Landlords Beware of Common Tenant Scams
- Sasha Struthers

- 3 days ago
- 3 min read
Rental application fraud has been increasing, especially post- COVID. It has become a cottage industry, with people selling their services to help fake pay stubs and employment verification so applicants can rent units that they otherwise do not qualify. In addition, some applicants move in and commit additional fraud. Here are a few things to be watchful for if you are leasing.
Fake Paystubs/ References
During COVID I saw countless videos of people that would photoshop fake paystubs for people looking to rent that did not have the credit or were unemployed but needed to move. These paystubs were very convincing and people commented that they got an apartment with a fake paystub.
An application can have a phone number of a landlord or employer reference that goes directly to a friend or family member. It is good to do a search on the company or even a search of the phone number itself.
Don't accept references at face value. Also, always check bank statements to make sure (1) the paystubs corresponds to a direct deposit or check deposit of the same amount around the same date as the stub and (2) to show proof that an applicant is currently paying rent, usually a withdraw from the same bank account.
Leasing Vacant Units
A tenant knows there is a vacant unit at the property. The property may be a small one with no resident manager or one that a owner/ property manager does not frequent too often.
The tenant posts a craiglists, VRBO, AirBNB, Facebook, or other similar ad for the vacant unit. The tenant then changes the locks on the unit, collects money and gives keys out to someone totally unknown to the landlord.
How landlords find out is usually when they go to do a showing and the unit has someone living inside of it.
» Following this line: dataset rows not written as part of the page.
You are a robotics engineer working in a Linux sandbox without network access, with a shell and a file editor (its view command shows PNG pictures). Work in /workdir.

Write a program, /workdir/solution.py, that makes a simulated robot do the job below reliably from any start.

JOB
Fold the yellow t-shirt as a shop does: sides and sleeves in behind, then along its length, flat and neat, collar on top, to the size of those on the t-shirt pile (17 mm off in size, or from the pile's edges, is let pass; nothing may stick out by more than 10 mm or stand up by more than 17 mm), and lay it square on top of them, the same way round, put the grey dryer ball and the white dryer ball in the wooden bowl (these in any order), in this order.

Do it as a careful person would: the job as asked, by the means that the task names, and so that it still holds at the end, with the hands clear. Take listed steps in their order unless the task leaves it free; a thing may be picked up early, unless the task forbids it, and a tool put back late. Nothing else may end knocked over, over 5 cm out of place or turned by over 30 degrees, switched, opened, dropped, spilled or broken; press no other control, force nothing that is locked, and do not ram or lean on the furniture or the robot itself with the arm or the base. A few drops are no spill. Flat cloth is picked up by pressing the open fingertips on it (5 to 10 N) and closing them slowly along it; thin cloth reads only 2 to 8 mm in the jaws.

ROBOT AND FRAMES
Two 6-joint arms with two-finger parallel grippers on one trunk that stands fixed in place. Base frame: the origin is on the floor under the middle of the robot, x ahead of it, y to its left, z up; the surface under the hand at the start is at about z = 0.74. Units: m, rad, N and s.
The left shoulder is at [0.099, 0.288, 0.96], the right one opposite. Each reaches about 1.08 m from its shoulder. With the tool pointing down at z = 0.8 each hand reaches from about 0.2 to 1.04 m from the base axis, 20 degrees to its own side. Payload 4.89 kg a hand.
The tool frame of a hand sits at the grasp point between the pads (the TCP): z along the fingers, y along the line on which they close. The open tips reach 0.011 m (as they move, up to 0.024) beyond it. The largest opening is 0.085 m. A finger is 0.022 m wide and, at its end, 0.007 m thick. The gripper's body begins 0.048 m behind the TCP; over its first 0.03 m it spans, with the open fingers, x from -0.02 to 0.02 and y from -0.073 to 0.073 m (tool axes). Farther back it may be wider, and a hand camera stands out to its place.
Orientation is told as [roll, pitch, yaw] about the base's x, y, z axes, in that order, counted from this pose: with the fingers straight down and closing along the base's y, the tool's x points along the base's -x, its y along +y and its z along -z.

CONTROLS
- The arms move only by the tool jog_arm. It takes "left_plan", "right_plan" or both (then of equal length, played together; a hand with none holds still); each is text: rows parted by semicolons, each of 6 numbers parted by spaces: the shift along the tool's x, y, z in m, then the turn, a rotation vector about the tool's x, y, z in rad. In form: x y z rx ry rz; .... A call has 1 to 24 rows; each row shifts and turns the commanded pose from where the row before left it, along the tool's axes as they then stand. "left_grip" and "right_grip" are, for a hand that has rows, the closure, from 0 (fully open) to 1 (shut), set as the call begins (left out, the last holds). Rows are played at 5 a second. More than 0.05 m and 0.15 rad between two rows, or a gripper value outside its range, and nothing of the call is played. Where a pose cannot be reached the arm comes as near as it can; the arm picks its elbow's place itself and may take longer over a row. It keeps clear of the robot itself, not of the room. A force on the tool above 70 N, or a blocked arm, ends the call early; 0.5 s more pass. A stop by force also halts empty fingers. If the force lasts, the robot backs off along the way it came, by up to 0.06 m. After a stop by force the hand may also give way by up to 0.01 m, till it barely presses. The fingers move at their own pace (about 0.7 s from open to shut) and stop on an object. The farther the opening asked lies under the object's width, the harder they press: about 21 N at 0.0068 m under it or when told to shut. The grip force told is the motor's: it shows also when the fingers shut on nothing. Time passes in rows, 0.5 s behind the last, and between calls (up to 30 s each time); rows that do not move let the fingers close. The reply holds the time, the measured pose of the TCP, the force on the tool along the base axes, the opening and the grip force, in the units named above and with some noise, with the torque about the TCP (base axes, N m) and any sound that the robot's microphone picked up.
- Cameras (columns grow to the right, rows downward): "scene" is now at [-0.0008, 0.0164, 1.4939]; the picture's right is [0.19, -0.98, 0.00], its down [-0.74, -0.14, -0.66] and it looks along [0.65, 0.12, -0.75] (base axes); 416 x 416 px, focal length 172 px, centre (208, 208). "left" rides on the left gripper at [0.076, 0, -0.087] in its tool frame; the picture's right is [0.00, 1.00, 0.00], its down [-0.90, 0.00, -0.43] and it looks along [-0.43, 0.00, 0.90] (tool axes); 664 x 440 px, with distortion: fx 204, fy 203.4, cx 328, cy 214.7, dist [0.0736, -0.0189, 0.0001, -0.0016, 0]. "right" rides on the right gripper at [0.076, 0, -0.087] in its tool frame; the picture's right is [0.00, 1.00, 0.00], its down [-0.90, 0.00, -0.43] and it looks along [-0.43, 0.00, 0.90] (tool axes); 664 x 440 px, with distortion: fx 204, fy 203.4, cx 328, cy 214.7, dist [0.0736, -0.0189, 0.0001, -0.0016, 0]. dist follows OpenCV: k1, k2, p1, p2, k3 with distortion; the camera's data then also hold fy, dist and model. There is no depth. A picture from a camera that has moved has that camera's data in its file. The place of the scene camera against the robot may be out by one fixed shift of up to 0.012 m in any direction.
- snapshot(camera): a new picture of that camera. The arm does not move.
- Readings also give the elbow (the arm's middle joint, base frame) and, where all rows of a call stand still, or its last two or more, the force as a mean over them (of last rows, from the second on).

The stranger in the unit often is under the impression the tenant was the actual owner, property manager or that they were in a sublease agreement approved by the actual owner/ property manager. These people usually don't qualify for an apartment and are desperate. They ads are too good to be true, yet people fall for them. Another red flag- the agreement is a text message and payments are done through Venmo or Zelle.
Leasing and Moving Out
I've seen matters where a tenant is not paying rent or seems to be missing. The owner/property manager posts an eviction notice for non-payment of rent. People come forward saying it is not possible to get an eviction notice because the person (owner or property manager) does not own the property and they are paying rent. Proof is usually a Venmo or Zelle screenshots.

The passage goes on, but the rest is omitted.